Using Google’s new music store with Apple hardware


Once the Google Music (s goog) store in the Android Market went live, I made my first Android Market music purchase. Not from an Android device and not from a Chrome browser but from Safari (s aapl) running on my iPhone. Then I decided to use all the Apple products I love but to replace iTunes Match and iTunes Music Store with Google Music. Here’s how it went.

Shopping Android’s Music Market from mobile Safari

One great thing about Google’s cloud strategy is that it is primarily browser-based. While this has many shortcomings when it comes to offline access, bandwidth and overall performance, it means I can access the Android Market for Music directly from Safari running on my iOS devices.

Unfortunately, I get sent to the full desktop site, which is less than ideal but still usable. Luckily the Android Market is set up to use Google Payments (makes sense), which I have had set up for some time now. While I was able to complete the transaction despite navigation issues, it was not a process I’m eager to repeat.

From Google Music in the cloud to Apple TV in the living room

One of the most convenient features of the iTunes experience is that no matter where you purchase your music, it will be instantly available on any iOS, Mac or Windows device with iCloud. I hoped that Google Music might be able to replicate that experience, so first I wanted to see if I could get music to play back on my Apple TV.

At first I thought it would be as easy as using Google’s Music Player in Safari to stream directly to my Apple TV using AirPlay. Unfortunately this didn’t work. The way Google has implemented its mobile web player seems to have inhibited my ability to use AirPlay on mobile Safari.

Instead, I decided to route music through iTunes first. I had already been uploading music from my Mac into Google’s Music Player in the cloud, so I assumed that it would be just as easy to download music, and it was. Google has updated its Music Manager on Macs to download purchased music as well as upload your preexisting music library. Once the album was on my Mac, I imported the music into iTunes, but I had to do this manually. It seems as if Google could have learned a thing or two from Amazon in this regard, as purchases from Amazon’s MP3 store can be automatically added to my iTunes library without any manual intervention. Once the music was in iTunes, I was all set to play back on my Apple TV via AirPlay.

Listening to Google Music on an iOS device

It took quite some time before the music I purchased was viewable via the mobile web version of the Google Music Player on my iPhone. What surprised me was that unlike in the web player, the music was almost instantly accessible when using Google’s Music service through the native iOS app gMusic.

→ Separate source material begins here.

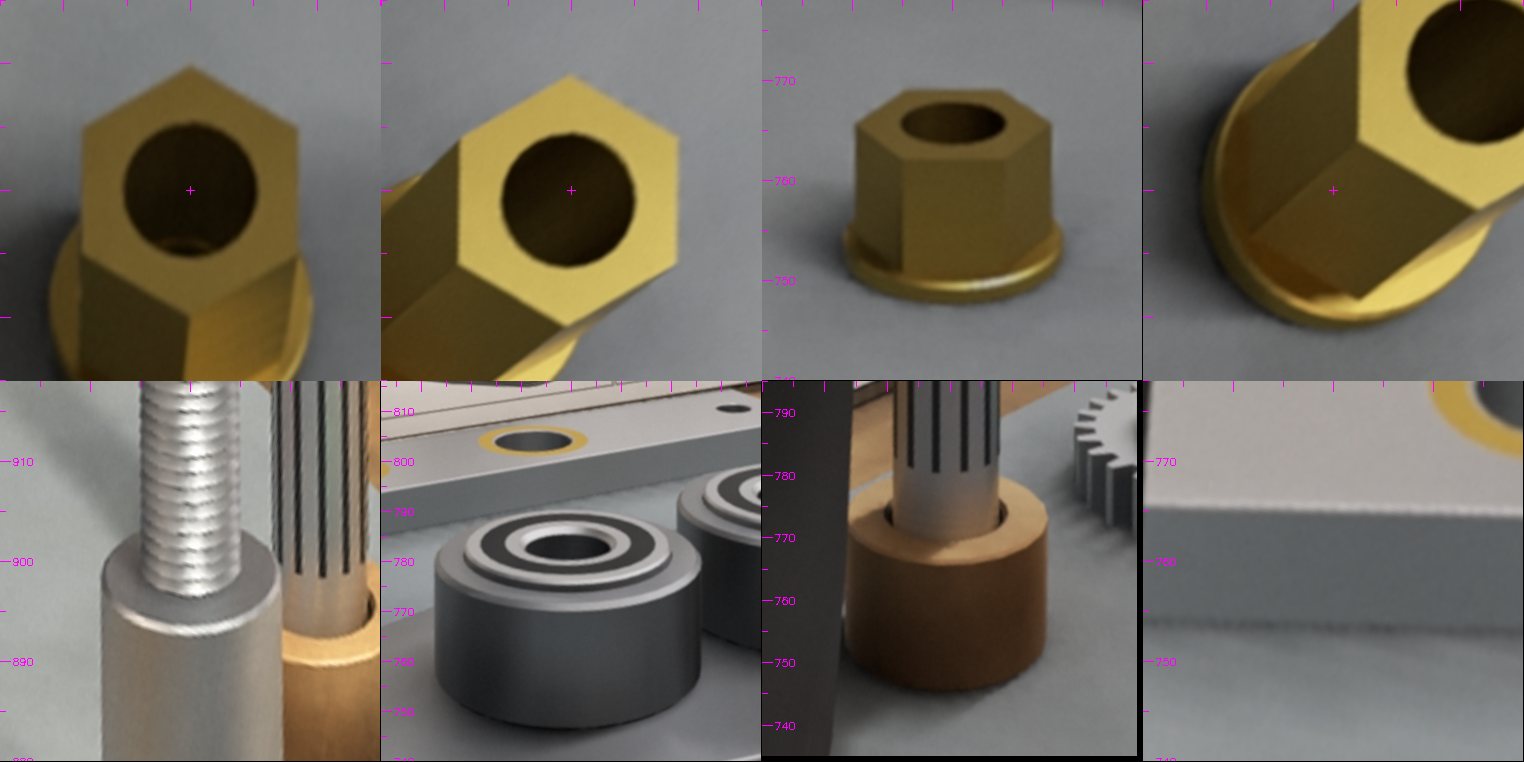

GMusic is actually a great player: The interface is almost identical to that of the native Android music player, and it is very similar to Apple’s own Music App. The best part is that gPlus fully supports multitasking playback as well as AirPlay directly from your iOS device. If you are looking to switch from iTunes to Google for buying music and all you care about is playing it back on your iPhone, then this is the app to get.

Overall experience: not a better mousetrap

I don’t think that I will be abandoning iTunes anytime soon for Google’s new Music Store. That’s not surprising, since iTunes is tied so closely to iOS and Mac devices, but what is surprising is that to do exactly the same thing using an Android smartphone leaves you with a very similar experience.

What this experiment indicates to me is that Google thinks the smartphone is the central locus of most people’s music lives. Over the past ten years, Apple has expanded the reaches of its iTunes experience through iPod docks, car kits and AirPlay to help spread your music to anywhere you could hope to listen, and Google has a ways to go before it can match that level of maturity.



I´ve read somewhere else that Google signed no contract with Warner, which would leave a huge open hole in the market (just think of all the sub-labels or labels that have distribution operated by Warner) in favor of iTunes. Is it really like that?
I for one still prefer to buy physical objects instead of files when it comes to music, so I´m not really that concerned, but sooner or later we all end up wanting to hear that album while waiting for the bus on the way to work or whatever, so…


So in regards to your last paragraph about how “Google has a ways to go before it can match that level of maturity”: exactly what are you referring to? If you’re saying Apple is so advanced because of the way it has spread the iTunes experience through said devices, I’d say you need to re-word or re-think that statement. The examples you use (iPod docks, car kits, etc.) do not spread iTunes’ reaches in the way you describe; all of these examples are simply hardware extensions to either an iPhone or an iPod.
In all honesty, your derogatory statement insinuating Google is inferior to Apple based on your inaccurate review of Google Music needs some work.

Geoffrey Goetz

If you add ‘on Apple’s hardware’ to the very end I think the point may be clearer. I was attempting to use Google’s Music services exclusively on Apple products and even via third party extions to those products, both hardware an software alike. How well can Google Music replace Apple iTunes on Apple’s hardware.


or you could just listen to the entire world of music on MOG, which is now free, including albums. The MOG desktop app for Mac works great and in the lower right corner of the app is a menu to choose Apple TV. Works great!
Pandora for free either has ads (on browsers, not on Roku) and does not play albums – only artists in mixes.